Henry's excellent example also falls under this same framework.

Answer 4

As an example of where this is meaningful, consider two independent standard normal random variables $X$ and $Y$ so each with mean $0$ and variance $1$.

Suppose $A$ is the event $X\le 1$ and $B$ is the event $X+Y=2$.

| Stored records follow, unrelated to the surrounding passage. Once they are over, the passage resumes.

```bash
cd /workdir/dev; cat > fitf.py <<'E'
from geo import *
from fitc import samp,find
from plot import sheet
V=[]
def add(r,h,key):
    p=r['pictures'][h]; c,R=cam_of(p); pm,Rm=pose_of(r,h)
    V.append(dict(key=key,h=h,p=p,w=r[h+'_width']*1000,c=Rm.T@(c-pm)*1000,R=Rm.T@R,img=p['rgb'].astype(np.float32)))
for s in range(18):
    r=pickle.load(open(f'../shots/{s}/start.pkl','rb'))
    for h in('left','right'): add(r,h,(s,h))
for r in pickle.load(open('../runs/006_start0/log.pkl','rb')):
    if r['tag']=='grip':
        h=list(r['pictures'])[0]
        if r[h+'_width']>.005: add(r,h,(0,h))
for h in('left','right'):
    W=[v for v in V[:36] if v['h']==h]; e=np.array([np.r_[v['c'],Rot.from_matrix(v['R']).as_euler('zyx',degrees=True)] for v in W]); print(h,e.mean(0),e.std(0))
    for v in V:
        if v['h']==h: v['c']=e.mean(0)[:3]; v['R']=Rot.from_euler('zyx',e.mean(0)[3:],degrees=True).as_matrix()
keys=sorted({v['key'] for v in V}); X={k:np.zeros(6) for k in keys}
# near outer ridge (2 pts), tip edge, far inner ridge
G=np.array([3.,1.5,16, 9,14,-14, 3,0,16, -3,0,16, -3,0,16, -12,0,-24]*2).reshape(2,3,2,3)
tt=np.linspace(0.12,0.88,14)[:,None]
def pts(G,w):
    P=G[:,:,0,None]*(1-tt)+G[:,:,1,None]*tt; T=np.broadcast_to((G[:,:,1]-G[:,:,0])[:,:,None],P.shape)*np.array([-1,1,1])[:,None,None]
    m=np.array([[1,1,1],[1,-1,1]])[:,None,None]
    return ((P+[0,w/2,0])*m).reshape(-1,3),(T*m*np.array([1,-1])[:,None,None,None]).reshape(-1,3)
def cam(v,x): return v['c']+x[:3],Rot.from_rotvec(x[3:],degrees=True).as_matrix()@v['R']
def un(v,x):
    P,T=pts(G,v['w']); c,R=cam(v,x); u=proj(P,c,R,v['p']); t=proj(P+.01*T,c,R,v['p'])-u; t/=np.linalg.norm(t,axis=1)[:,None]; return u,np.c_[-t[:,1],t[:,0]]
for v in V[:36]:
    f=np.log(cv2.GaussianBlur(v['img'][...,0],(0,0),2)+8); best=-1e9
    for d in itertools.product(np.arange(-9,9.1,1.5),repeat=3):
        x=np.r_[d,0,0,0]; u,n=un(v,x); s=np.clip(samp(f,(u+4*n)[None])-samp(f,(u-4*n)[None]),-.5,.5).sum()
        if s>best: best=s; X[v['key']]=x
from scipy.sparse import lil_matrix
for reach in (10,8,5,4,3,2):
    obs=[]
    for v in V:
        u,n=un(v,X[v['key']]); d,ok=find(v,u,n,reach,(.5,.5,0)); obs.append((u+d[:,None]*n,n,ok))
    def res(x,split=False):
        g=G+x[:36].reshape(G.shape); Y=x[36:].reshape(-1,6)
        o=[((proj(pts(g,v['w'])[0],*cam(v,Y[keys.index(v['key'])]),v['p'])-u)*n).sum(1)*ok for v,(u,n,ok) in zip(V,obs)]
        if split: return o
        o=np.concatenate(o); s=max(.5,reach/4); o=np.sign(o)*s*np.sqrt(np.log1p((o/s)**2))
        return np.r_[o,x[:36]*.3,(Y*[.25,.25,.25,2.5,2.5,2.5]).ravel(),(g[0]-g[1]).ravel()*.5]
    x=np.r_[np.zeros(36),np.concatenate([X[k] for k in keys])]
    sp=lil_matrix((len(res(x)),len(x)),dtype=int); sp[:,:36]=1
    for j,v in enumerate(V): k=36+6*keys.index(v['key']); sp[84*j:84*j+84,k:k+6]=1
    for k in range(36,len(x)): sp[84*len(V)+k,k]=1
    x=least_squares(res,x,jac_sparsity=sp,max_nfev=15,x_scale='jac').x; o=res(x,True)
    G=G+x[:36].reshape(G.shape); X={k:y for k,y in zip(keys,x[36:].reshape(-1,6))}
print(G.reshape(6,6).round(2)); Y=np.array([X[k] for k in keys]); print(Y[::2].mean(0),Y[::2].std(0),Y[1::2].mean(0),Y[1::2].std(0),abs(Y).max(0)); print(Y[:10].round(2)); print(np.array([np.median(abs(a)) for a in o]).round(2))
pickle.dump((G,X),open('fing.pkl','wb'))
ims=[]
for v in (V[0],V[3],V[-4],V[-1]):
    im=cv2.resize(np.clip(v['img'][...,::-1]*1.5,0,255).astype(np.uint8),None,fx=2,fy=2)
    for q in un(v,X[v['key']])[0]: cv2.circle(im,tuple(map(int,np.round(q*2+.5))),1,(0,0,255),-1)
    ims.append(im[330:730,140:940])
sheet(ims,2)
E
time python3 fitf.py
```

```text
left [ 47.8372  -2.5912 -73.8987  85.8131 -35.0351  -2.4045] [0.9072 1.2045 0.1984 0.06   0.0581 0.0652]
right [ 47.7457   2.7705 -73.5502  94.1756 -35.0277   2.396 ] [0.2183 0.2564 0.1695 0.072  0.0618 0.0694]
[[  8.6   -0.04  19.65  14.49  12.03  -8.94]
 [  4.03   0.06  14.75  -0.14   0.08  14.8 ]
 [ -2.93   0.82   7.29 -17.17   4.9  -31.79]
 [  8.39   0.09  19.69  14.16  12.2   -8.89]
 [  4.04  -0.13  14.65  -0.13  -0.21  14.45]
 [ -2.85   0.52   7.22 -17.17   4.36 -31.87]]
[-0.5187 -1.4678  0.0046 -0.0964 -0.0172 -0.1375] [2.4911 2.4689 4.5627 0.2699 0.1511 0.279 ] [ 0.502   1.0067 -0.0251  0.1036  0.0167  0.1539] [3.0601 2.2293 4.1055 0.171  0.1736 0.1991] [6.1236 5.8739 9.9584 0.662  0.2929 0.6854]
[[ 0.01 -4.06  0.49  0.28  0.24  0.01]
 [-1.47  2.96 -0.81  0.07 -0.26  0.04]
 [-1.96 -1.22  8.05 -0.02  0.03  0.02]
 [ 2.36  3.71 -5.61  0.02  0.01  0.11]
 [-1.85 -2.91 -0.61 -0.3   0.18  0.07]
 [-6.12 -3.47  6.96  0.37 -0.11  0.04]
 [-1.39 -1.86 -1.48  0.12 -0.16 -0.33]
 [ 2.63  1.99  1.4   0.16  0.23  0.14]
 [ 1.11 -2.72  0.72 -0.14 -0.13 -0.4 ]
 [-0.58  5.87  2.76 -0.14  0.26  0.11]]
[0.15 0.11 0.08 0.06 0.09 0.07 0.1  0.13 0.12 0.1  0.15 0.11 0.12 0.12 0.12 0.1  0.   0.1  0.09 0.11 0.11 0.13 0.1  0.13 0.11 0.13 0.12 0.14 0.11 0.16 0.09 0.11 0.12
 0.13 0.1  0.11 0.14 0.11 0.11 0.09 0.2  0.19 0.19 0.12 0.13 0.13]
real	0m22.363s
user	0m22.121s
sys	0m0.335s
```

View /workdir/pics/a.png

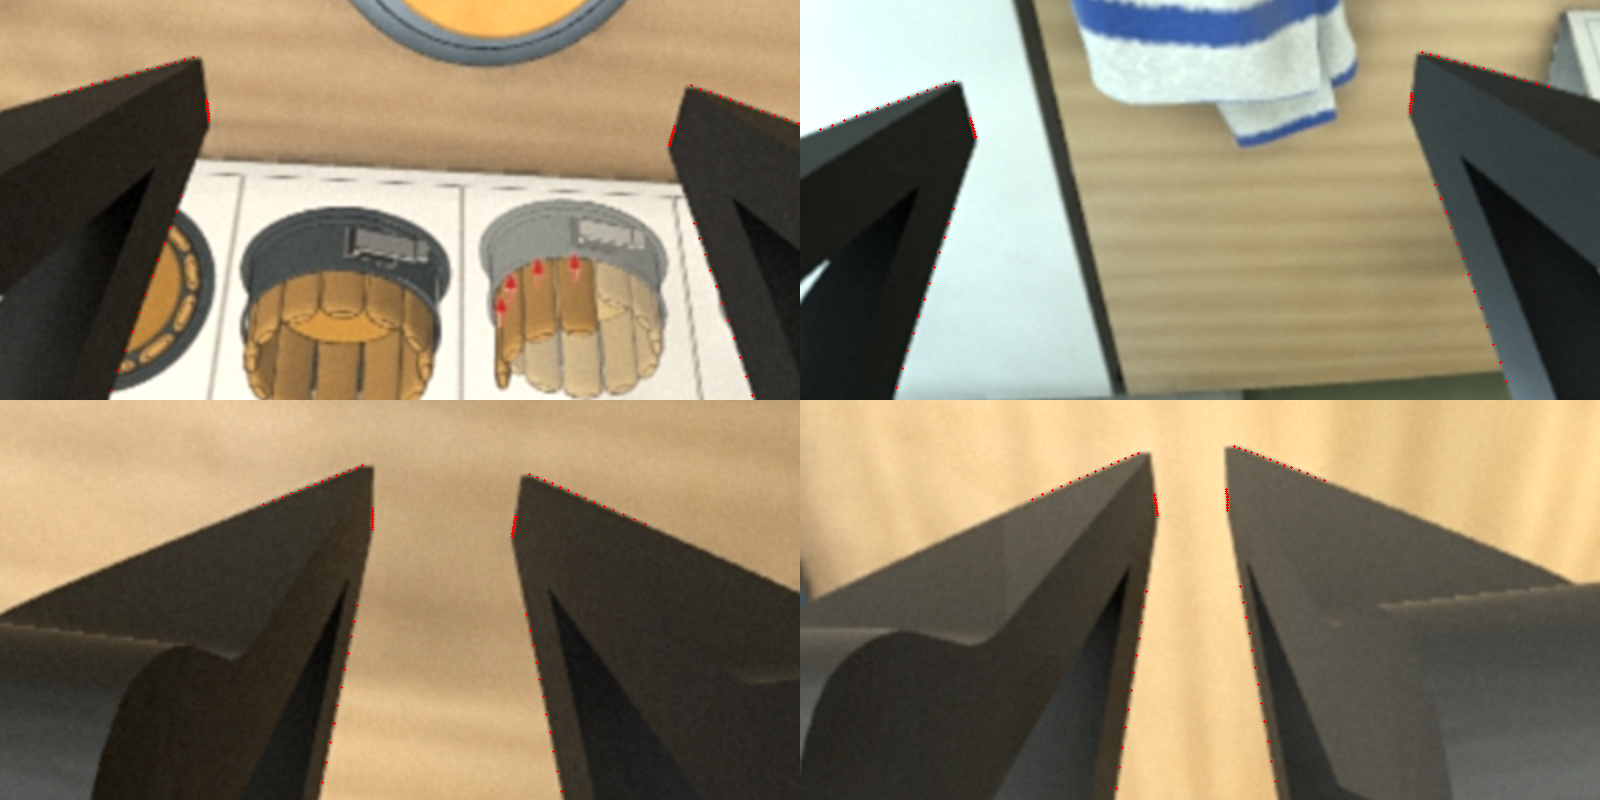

Then $P(A)=\Phi(1) \approx 0.8413$, $P(B)=0$ since this is a point in a continuous distribution, and $P(A|B)=0.5$ by symmetry.

Answer 5

Conditional probability could be seen as a useful tool to create new probabilistic spaces from a given one. It is a process equivalent to create new algebraic structure from others well know. For example, think of the euclidean vector space $(\mathbb{R}^3,+,\cdot,\mathbb{R})$, it represents the physical space, a new space can be constructed from it by considering only the first coordenates, obtaining $(\mathbb{R},+,\cdot, \mathbb{R})$ which represents an endless straight-line. In the case of the probabilistic "structure", given a probabilistic space, $(P,\Omega,\mathcal{A})$, the conditional operator $\lvert$ gives place to a new probabilistic space, whose probability function is defined by $P(A \lvert B) = \frac{P(A \cap B)}{P(B)}$ which means the probability the event A occurs once the event B has happened. That is the reason by which the conditional operator is also called the dynamical operator... What happens if P(B)=0? In such a case, you would obtain a trivial probabilistic space, since each even would be impossible, like the nil vectorial subspace $({0},+,\cdot,\mathbb{K})$ in Linear Algebra, but the Kolmogorov axiomatic definition of probability function imposes the condition of that the probability of the space is 1, that is the reason by which it is not studied the case $P(B) = 0$, because the natural definition doesn't give rise to a new probabilistic space.